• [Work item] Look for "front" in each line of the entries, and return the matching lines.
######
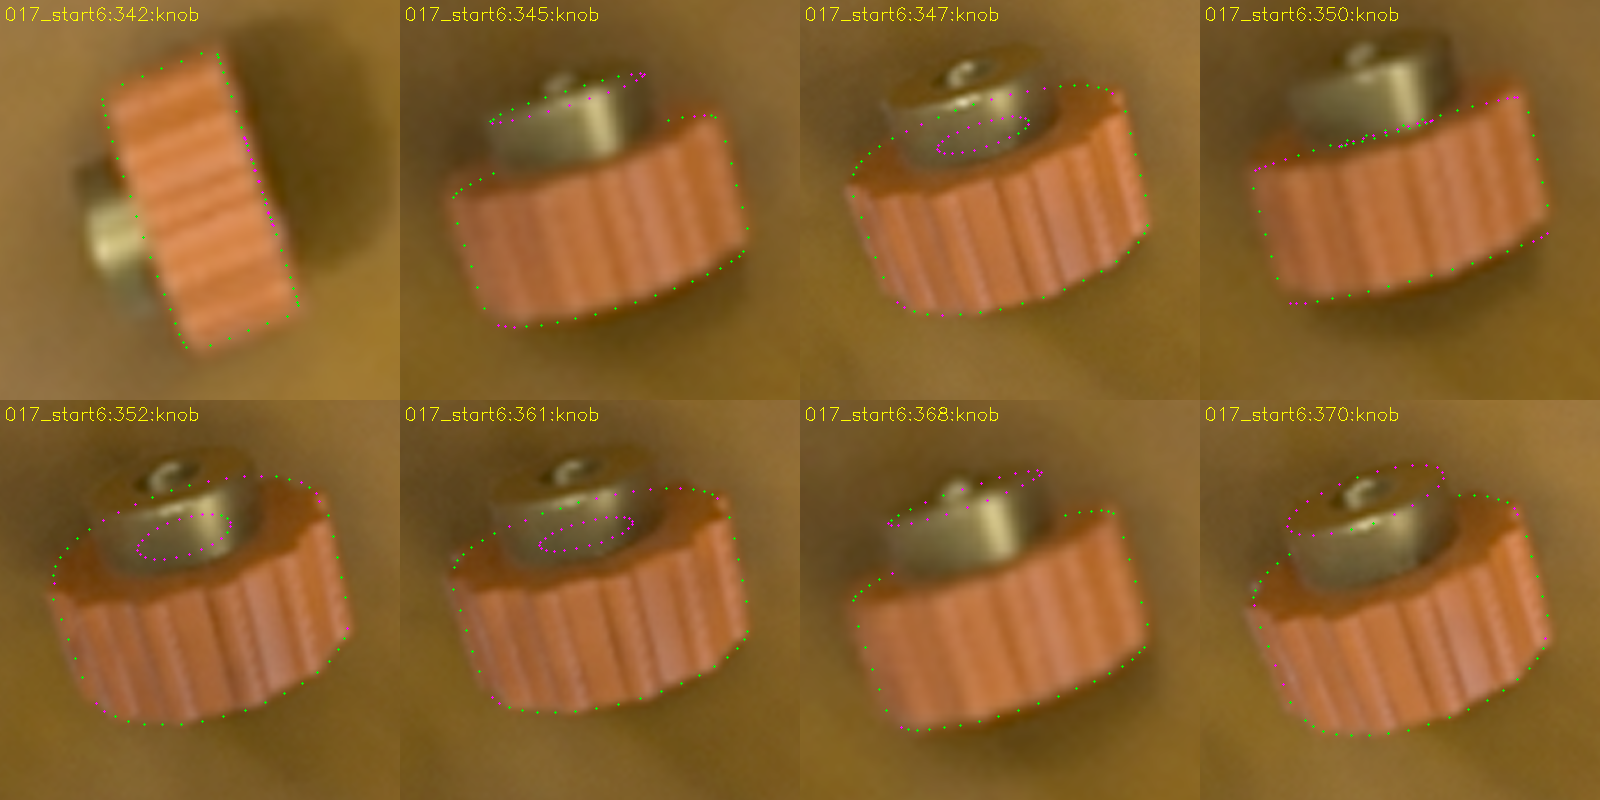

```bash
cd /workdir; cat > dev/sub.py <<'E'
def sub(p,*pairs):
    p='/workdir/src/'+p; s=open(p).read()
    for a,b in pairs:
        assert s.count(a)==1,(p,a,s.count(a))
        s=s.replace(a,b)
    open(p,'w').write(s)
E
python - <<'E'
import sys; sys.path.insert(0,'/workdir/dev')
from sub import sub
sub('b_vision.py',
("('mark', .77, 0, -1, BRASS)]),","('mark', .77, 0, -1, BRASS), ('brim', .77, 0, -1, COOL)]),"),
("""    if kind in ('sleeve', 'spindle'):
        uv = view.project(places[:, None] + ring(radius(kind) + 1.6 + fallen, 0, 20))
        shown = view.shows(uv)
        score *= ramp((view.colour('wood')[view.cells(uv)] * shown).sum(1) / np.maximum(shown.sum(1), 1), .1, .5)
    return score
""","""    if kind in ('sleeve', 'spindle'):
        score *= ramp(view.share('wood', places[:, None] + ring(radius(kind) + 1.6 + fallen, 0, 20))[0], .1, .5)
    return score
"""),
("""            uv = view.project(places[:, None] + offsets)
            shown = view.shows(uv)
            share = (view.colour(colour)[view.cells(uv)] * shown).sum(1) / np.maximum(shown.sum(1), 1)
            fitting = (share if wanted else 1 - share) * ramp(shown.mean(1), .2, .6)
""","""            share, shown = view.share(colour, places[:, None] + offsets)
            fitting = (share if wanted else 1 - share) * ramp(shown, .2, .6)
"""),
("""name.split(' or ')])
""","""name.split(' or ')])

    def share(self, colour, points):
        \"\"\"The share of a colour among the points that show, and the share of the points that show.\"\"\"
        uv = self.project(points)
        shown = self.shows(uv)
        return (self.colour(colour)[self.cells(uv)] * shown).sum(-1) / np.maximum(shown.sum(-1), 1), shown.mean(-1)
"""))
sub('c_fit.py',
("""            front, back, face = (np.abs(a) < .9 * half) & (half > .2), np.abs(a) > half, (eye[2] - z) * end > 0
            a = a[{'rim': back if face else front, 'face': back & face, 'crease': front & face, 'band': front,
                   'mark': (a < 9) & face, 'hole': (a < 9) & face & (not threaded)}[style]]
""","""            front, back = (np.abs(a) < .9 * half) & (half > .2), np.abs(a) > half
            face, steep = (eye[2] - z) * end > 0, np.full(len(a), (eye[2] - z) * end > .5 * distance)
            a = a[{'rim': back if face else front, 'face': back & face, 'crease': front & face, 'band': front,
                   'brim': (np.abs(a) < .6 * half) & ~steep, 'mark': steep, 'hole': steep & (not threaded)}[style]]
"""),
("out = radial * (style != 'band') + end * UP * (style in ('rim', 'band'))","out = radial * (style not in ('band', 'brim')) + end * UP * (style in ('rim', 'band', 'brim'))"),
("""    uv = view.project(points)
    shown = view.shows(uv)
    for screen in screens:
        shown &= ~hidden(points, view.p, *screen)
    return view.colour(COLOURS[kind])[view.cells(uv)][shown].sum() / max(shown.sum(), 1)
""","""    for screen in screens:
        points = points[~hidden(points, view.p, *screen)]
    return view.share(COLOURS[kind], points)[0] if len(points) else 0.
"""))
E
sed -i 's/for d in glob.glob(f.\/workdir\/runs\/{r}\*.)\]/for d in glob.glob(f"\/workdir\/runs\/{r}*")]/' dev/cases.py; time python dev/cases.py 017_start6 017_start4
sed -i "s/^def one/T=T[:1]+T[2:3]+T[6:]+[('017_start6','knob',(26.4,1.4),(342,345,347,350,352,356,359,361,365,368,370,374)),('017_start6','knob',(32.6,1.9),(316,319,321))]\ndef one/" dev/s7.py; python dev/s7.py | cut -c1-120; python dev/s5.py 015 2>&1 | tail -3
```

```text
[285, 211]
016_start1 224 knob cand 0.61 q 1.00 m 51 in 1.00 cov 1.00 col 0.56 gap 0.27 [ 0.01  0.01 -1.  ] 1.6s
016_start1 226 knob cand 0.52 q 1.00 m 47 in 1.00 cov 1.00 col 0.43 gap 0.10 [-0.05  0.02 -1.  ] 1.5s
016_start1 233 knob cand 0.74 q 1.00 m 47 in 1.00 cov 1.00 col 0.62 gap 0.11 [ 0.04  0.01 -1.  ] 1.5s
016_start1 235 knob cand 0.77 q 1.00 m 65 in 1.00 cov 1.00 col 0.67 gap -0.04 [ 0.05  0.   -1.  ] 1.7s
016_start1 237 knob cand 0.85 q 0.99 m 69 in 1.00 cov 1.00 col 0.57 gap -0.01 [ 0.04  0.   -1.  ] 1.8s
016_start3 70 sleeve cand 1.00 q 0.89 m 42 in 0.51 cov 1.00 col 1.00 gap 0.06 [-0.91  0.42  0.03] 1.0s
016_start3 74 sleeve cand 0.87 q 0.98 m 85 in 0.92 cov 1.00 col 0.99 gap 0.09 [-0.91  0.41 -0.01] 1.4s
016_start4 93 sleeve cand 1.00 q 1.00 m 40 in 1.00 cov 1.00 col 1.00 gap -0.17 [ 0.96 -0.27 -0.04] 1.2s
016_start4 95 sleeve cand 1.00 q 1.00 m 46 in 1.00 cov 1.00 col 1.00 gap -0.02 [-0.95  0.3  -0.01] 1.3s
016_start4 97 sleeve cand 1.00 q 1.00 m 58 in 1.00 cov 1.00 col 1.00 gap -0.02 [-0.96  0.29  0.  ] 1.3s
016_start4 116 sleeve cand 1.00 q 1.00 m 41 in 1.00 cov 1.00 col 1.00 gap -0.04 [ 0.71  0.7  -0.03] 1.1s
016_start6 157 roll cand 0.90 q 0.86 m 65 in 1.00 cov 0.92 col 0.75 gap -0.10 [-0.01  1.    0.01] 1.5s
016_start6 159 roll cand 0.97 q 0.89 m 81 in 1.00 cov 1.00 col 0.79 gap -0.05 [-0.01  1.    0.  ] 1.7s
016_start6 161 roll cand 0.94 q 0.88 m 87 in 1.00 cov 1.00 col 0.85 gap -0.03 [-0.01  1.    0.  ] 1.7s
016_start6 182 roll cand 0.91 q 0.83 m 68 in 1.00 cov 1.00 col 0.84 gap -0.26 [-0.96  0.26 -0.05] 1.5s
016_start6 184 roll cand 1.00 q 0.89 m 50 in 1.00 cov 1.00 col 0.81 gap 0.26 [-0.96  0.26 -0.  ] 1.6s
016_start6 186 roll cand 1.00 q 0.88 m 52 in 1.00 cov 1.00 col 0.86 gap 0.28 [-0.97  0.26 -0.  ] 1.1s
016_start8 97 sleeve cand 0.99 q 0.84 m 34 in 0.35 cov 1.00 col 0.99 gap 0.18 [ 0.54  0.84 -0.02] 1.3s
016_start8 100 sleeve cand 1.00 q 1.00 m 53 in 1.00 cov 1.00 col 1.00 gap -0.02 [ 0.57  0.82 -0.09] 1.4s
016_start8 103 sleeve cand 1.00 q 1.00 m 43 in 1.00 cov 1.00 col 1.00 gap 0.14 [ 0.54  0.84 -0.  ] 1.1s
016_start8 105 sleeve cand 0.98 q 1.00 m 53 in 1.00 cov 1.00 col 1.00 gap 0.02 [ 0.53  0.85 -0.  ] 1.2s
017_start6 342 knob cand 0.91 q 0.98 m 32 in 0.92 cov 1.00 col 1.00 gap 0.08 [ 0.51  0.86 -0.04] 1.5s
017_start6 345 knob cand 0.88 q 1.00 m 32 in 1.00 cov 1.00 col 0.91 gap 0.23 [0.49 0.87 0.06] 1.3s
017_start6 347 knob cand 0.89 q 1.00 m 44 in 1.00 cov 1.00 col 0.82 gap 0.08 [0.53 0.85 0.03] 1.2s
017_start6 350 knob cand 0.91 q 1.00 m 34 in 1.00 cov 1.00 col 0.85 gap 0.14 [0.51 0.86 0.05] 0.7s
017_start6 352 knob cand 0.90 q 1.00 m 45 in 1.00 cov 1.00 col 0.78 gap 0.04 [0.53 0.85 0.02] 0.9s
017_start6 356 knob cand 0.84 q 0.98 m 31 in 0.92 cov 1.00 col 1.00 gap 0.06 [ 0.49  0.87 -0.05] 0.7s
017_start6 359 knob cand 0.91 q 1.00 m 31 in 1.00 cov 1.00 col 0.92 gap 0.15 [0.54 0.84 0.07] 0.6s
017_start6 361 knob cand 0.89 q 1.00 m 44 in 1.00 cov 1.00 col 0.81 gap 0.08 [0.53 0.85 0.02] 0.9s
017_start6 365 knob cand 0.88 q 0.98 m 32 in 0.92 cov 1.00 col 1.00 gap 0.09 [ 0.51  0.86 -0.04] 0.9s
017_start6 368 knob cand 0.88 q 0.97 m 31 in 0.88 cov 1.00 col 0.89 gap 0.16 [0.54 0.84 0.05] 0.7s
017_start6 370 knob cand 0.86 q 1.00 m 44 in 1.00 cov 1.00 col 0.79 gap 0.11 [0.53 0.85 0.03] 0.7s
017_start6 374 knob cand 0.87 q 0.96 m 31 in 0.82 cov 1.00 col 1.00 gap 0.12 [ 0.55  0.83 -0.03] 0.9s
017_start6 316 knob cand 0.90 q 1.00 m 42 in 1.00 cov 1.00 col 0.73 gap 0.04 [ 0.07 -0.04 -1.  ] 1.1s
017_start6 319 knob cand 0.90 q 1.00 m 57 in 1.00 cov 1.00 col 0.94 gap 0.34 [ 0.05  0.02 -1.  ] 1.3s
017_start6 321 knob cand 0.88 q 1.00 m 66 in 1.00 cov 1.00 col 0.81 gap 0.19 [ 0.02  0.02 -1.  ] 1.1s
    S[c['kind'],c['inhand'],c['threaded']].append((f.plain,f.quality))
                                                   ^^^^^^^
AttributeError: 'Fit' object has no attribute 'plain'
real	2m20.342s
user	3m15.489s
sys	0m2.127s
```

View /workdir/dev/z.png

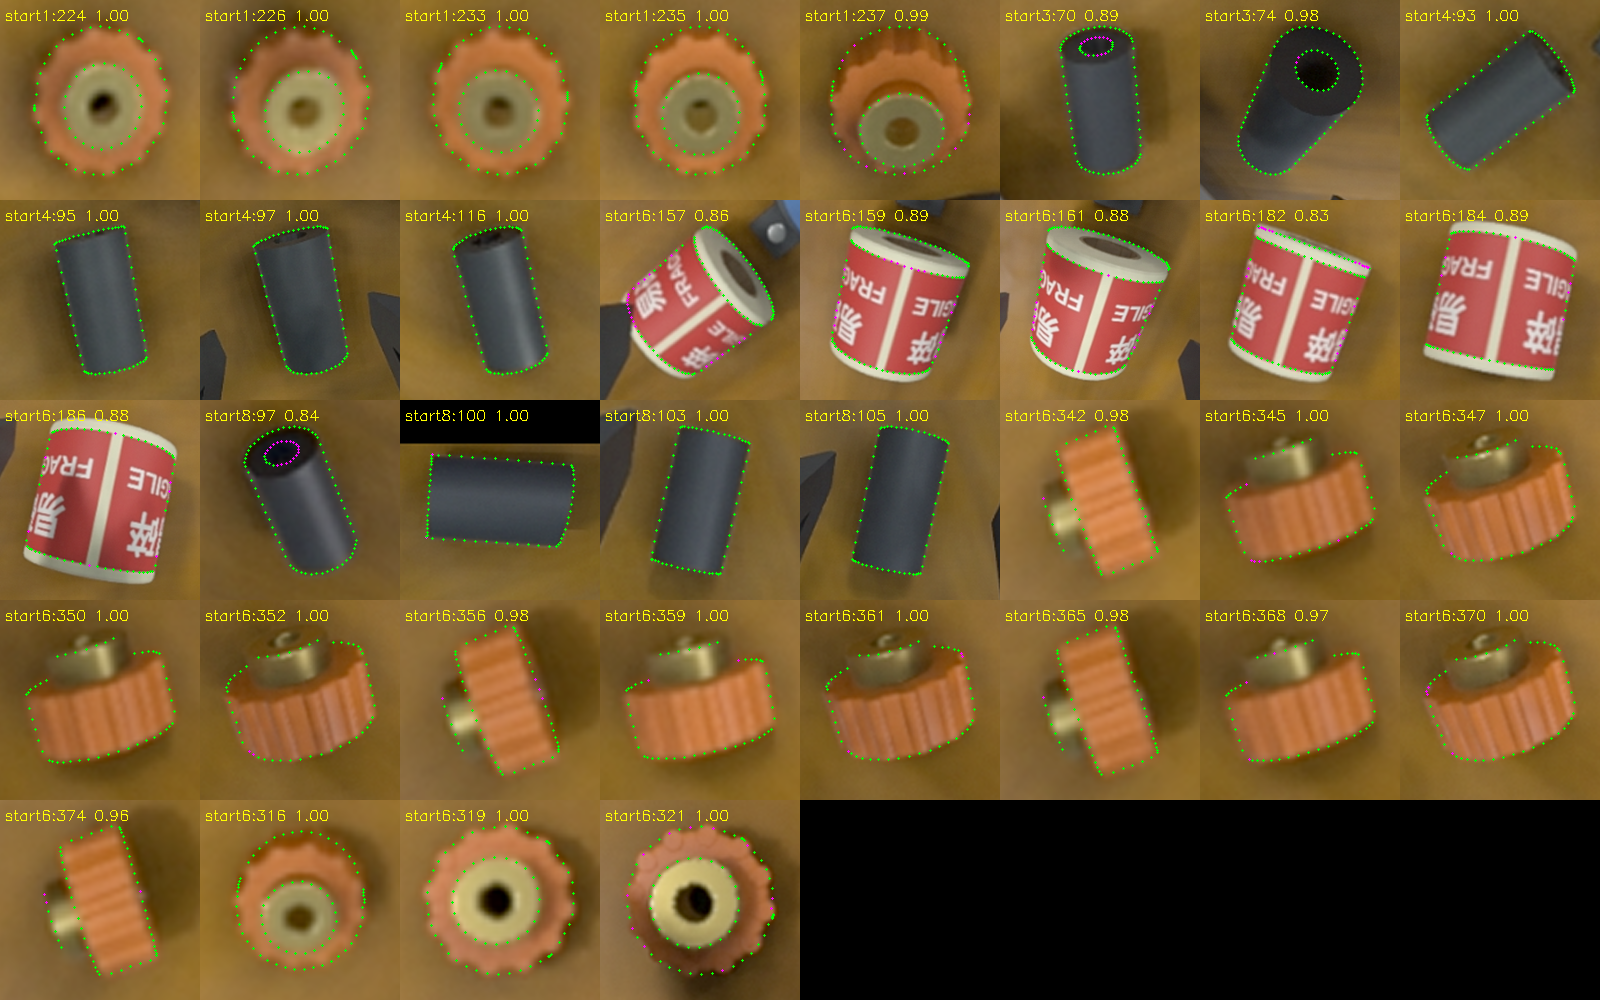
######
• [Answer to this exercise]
("""            front, back, face = (np.abs(a) < .9 * half) & (half > .2), np.abs(a) > half, (eye[2] - z) * end > 0
            a = a[{'rim': back if face else front, 'face': back & face, 'crease': front & face, 'band': front,
""","""            front, back = (np.abs(a) < .9 * half) & (half > .2), np.abs(a) > half
            a = a[{'rim': back if face else front, 'face': back & face, 'crease': front & face, 'band': front,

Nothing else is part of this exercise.